Title page of Boudinot's printed addressOn May 26th, 1826, Elias Boudinot stepped to the pulpit of the First Presbyterian Church in Philadelphia to deliver a speech titled, "An Address to the Whites." Boudinot was a young man of twenty-six, and was a writer and newspaper editor from Georgia. He was also a leader of the Cherokee Nation whose birth name was Gallegina Uwati [ᎦᎴᎩᎾ ᎤᏩᏘ]. He was the first editor of the first Native newspaper, The Cherokee Phoenix, which was ostensibly created to inform Europeans about the advanced nature of Cherokee culture as well as to unify Cherokee people who lived in the Southeastern United States of America (i.e., their rightful land).

Boudinot was a member of a political faction within the Cherokee Nation that believed that integration of their culture into Euro culture was inevitable if their people hoped to survive.
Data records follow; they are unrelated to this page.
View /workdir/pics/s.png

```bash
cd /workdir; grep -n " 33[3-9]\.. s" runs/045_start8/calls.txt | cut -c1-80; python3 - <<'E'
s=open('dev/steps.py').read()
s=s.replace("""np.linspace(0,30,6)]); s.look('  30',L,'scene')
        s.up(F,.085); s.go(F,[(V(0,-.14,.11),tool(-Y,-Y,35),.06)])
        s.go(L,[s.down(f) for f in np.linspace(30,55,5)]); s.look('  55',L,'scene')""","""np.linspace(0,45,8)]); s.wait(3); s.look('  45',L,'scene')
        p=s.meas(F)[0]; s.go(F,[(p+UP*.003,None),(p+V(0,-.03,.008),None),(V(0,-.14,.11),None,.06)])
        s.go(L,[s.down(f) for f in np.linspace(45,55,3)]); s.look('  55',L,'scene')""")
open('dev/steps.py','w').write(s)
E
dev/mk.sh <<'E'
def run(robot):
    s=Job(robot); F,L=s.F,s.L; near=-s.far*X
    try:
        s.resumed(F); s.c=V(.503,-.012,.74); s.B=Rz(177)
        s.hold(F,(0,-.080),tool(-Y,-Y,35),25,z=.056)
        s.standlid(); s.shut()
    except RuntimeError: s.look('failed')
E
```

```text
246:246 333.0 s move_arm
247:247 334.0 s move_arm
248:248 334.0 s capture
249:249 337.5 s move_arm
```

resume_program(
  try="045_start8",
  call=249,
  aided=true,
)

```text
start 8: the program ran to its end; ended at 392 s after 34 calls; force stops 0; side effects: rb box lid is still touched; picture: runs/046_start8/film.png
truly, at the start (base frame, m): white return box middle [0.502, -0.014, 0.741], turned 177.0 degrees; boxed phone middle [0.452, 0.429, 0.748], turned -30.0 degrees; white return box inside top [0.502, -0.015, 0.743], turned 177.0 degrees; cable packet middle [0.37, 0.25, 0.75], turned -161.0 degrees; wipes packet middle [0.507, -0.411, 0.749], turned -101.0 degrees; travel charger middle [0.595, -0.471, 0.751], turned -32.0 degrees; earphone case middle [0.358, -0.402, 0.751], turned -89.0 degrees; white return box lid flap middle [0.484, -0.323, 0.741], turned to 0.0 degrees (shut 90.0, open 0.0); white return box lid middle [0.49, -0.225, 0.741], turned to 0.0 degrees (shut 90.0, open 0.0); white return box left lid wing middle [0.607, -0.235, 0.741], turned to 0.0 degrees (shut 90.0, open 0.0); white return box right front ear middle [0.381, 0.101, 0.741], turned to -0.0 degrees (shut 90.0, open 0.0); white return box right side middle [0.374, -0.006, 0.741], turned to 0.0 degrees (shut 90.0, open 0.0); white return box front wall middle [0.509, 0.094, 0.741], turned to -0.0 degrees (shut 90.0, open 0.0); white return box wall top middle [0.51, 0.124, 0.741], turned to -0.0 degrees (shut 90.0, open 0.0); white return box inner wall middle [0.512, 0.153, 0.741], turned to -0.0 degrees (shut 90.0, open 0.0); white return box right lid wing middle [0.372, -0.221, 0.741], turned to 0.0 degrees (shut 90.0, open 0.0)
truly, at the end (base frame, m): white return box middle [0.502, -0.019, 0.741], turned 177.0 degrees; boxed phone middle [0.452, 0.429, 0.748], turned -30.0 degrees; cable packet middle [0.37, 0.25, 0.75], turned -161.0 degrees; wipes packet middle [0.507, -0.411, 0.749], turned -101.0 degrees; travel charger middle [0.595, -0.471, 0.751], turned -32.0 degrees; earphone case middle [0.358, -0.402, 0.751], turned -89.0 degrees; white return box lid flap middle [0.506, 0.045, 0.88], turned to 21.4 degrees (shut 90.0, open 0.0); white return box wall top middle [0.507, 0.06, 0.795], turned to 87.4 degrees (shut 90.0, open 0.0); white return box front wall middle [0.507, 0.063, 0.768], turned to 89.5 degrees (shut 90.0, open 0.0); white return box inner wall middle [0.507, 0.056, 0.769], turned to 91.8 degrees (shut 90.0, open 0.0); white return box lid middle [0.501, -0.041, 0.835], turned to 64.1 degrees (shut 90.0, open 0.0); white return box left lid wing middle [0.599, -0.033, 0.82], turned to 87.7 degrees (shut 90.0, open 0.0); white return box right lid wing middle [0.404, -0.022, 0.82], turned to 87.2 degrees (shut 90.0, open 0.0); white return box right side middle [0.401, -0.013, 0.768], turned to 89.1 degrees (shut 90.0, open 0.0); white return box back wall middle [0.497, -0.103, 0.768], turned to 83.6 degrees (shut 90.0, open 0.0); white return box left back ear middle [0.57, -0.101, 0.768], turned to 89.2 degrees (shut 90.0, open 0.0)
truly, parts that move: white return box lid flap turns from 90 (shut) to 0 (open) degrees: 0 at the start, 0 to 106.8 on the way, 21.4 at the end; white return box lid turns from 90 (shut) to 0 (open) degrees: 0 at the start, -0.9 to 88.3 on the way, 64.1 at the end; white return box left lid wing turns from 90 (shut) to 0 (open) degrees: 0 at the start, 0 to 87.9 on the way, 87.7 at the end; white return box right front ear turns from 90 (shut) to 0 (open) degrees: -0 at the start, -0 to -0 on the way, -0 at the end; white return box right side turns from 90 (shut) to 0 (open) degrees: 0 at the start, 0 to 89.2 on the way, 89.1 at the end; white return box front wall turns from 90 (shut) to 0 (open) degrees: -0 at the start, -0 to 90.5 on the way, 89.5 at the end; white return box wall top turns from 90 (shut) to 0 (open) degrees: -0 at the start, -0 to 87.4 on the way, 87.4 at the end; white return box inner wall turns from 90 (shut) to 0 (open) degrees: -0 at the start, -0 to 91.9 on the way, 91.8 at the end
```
He was also initially a strong voice against the proposal to remove Native people from their lands, a position which was strongly supported by President Andrew Jackson and the Georgia legislature. In his address from the Philadelphia church pulpit, Boudinot emphasized the similarities between Natives and Europeans and the ways in which Native cultures were adopting aspects of white culture. Boudinot's goal was to raise funding for a Cherokee seminary and for printing equipment for the newspaper, which likely included a set of Cherokee typeface. With that in mind, he had his address printed soon after its delivery as a means of circulating his message to potential donors while raising awareness about his people.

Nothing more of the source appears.